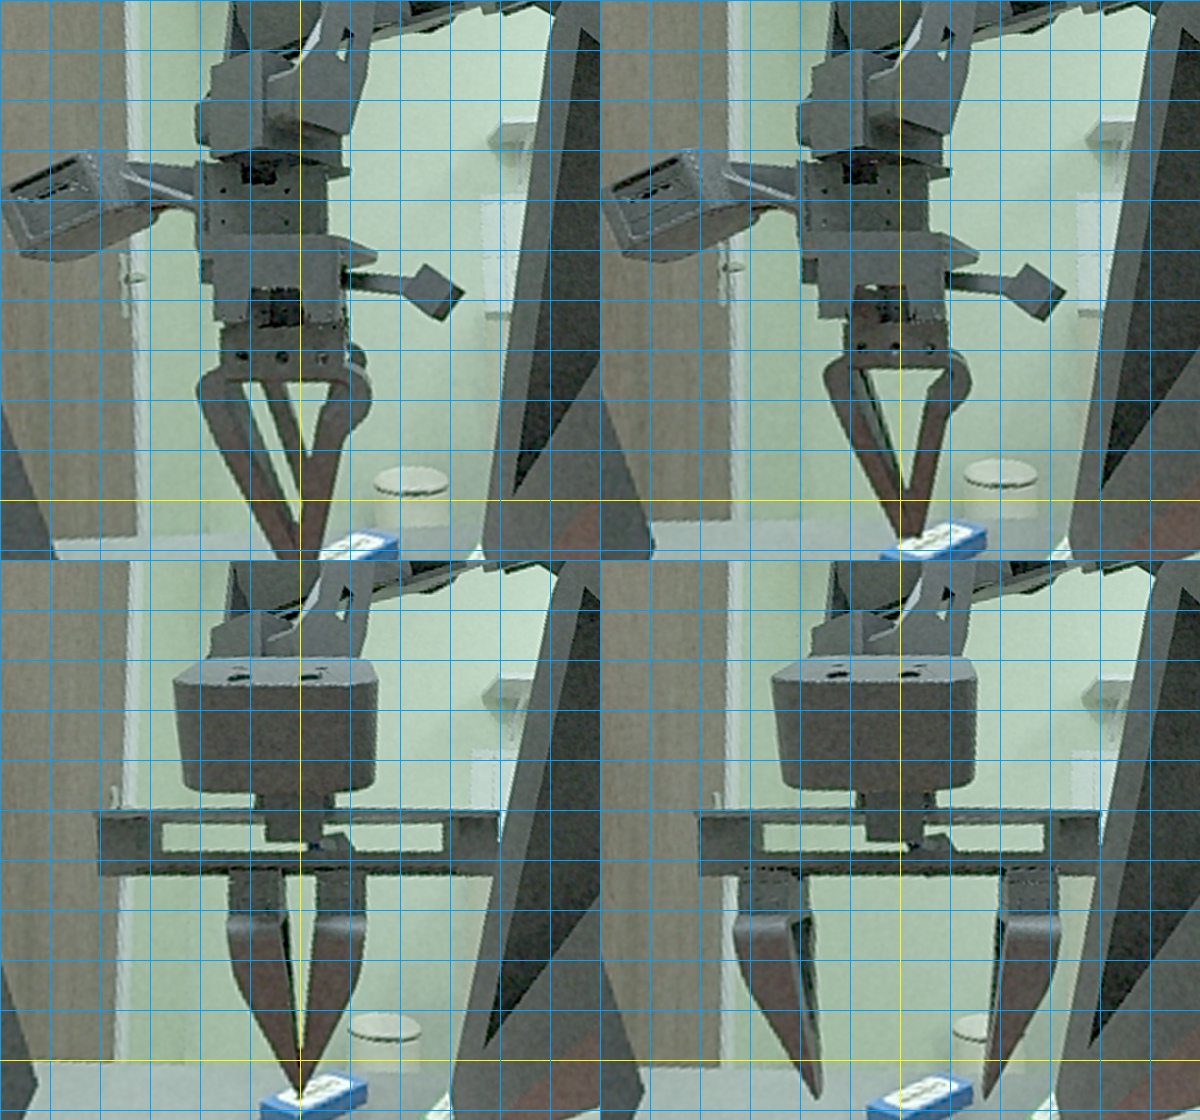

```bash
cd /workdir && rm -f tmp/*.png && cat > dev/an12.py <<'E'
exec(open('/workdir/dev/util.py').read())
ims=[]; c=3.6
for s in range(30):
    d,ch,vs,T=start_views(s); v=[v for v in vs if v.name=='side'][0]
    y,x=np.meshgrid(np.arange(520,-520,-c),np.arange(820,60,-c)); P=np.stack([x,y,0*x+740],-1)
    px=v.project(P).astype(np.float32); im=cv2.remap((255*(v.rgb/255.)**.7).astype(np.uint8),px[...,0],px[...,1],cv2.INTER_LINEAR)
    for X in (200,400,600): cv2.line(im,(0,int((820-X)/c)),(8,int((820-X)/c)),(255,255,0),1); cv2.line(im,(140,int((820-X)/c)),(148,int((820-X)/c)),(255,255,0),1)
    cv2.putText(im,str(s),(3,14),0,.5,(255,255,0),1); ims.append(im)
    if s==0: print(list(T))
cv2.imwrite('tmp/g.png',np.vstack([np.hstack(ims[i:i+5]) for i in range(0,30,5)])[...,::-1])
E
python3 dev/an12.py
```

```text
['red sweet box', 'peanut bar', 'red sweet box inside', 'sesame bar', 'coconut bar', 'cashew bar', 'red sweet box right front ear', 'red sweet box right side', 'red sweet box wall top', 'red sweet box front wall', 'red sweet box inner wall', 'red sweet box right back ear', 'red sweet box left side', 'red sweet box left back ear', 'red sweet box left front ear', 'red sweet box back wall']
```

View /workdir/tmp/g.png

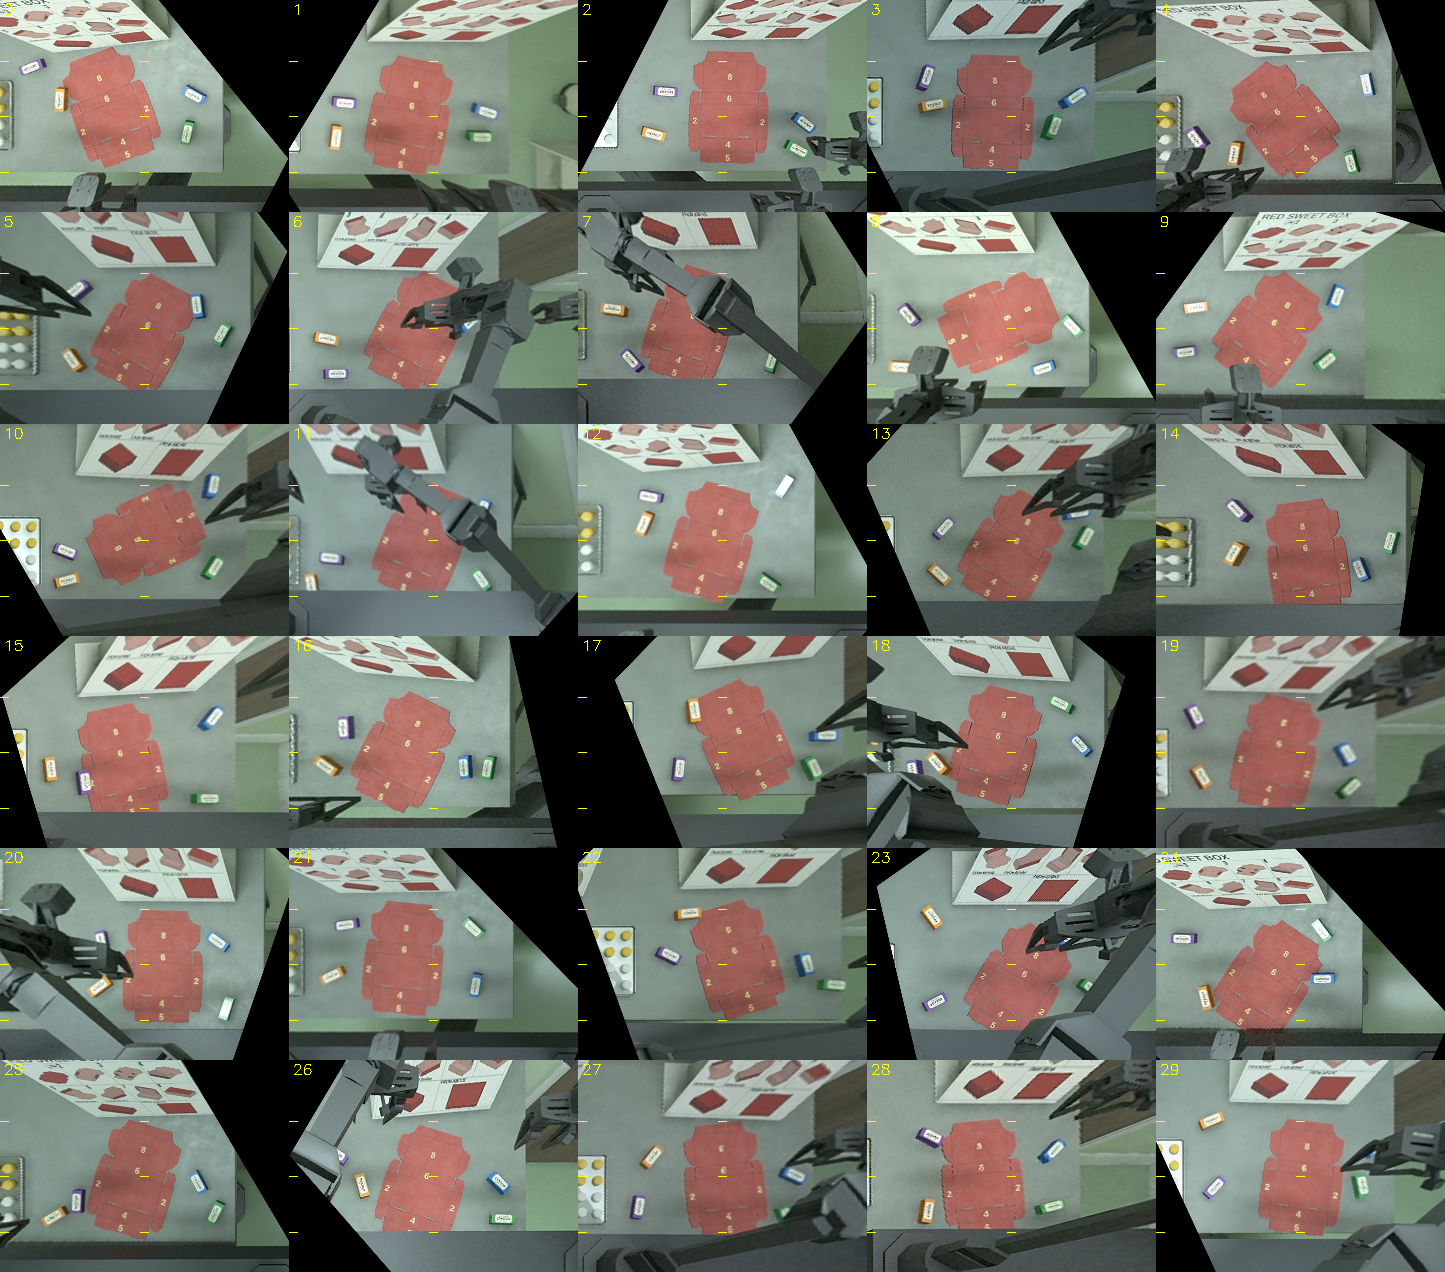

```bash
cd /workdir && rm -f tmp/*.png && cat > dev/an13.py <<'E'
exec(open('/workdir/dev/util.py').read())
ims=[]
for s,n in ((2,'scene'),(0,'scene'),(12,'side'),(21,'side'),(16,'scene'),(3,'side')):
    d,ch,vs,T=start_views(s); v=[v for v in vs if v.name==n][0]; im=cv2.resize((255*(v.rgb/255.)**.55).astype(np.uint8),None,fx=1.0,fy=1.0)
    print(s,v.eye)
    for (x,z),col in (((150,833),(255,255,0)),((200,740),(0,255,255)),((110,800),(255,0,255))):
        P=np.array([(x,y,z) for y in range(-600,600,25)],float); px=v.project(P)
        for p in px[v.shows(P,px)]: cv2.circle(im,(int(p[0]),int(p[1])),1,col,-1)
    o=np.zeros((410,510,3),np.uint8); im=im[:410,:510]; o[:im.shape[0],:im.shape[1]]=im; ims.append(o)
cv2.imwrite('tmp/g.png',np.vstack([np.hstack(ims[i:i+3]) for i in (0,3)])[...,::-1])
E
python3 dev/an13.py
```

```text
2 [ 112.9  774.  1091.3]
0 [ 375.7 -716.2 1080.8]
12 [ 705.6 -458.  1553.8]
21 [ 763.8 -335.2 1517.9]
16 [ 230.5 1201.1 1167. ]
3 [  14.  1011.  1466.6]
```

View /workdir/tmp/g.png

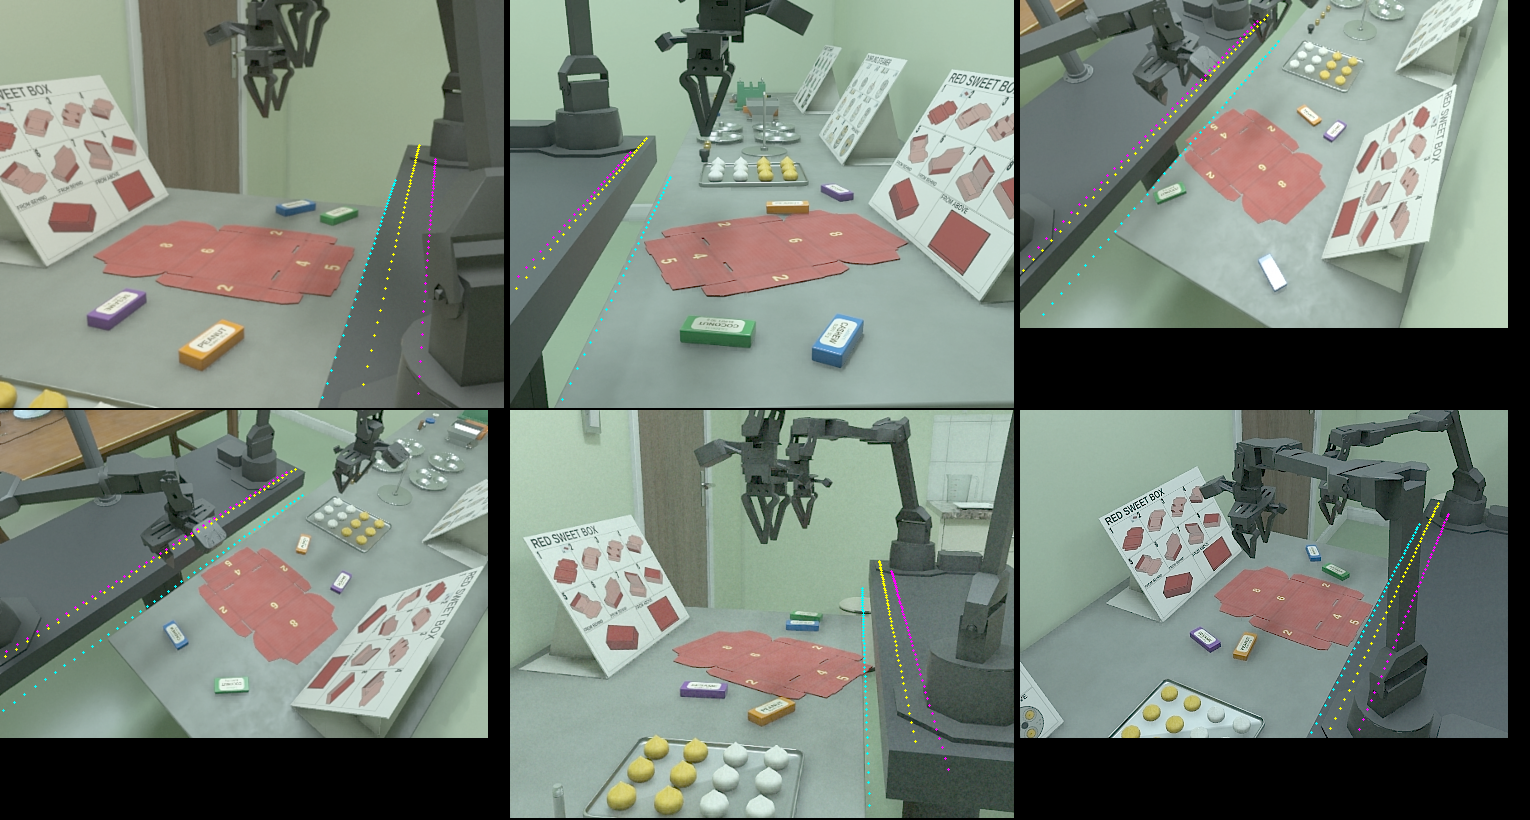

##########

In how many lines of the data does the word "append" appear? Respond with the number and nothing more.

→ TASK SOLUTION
2